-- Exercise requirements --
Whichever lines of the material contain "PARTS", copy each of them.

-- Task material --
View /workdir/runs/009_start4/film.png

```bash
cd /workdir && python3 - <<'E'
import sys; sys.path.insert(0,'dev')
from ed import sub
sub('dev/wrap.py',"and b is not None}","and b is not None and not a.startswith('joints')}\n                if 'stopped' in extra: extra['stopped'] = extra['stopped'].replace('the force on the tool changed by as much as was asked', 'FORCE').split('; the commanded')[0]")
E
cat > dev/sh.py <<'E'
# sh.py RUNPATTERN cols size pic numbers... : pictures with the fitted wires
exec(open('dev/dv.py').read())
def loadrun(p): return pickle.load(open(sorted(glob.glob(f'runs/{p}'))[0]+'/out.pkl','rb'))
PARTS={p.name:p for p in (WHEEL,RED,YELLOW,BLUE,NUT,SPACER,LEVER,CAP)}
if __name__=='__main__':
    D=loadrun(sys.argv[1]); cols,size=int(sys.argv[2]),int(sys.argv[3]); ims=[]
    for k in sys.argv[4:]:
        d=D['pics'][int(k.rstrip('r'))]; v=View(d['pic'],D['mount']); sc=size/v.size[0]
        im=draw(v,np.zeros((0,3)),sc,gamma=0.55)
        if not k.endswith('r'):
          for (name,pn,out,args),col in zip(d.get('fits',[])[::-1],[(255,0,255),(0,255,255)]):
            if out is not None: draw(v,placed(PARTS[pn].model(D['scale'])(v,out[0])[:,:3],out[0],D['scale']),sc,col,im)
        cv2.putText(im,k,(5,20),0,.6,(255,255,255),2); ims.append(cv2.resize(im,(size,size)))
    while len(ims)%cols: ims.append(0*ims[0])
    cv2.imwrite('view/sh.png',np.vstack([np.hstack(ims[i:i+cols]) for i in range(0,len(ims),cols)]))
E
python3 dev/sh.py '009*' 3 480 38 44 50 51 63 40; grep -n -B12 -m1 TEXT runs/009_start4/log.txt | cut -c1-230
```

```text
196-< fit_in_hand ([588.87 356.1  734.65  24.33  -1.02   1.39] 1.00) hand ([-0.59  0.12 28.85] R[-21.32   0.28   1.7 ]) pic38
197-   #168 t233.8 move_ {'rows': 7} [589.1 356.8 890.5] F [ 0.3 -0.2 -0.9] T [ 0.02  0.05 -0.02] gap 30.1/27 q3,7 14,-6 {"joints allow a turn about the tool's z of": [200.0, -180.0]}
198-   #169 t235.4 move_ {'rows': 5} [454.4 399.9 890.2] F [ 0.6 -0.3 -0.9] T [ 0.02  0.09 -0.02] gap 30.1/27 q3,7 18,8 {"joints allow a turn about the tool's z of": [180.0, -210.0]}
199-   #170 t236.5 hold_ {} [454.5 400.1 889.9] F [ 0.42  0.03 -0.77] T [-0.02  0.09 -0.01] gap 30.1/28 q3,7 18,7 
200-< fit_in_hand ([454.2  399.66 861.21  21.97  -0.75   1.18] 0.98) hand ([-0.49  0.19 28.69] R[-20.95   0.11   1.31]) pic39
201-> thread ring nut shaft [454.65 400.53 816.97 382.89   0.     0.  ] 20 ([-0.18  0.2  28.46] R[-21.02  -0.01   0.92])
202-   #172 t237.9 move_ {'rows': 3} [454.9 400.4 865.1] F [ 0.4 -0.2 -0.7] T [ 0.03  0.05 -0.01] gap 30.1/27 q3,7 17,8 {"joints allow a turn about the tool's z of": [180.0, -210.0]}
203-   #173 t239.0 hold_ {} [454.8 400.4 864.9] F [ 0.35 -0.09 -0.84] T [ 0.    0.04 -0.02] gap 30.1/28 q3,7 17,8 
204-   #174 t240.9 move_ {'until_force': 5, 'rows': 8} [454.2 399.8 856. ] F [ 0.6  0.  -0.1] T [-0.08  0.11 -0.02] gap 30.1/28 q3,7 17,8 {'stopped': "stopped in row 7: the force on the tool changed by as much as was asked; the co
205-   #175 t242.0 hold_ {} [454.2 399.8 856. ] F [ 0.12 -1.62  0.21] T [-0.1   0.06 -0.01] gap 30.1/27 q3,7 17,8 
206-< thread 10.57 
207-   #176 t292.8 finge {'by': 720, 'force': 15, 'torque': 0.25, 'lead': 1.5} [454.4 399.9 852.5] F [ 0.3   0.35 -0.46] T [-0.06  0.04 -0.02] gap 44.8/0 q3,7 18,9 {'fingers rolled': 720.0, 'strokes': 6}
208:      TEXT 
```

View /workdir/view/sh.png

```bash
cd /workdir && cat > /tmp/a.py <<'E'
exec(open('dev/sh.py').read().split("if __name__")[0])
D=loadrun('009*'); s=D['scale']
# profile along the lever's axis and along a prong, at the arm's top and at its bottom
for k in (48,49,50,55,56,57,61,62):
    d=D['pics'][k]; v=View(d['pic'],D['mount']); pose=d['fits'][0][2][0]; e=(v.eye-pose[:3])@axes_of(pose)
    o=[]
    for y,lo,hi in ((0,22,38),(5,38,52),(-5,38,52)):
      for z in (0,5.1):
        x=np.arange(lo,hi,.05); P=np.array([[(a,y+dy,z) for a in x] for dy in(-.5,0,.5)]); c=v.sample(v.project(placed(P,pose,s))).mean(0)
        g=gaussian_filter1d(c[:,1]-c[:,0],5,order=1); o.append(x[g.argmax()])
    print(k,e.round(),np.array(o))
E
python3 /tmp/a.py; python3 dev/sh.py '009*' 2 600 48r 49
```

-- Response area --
PARTS={p.name:p for p in (WHEEL,RED,YELLOW,BLUE,NUT,SPACER,LEVER,CAP)}
            if out is not None: draw(v,placed(PARTS[pn].model(D['scale'])(v,out[0])[:,:3],out[0],D['scale']),sc,col,im)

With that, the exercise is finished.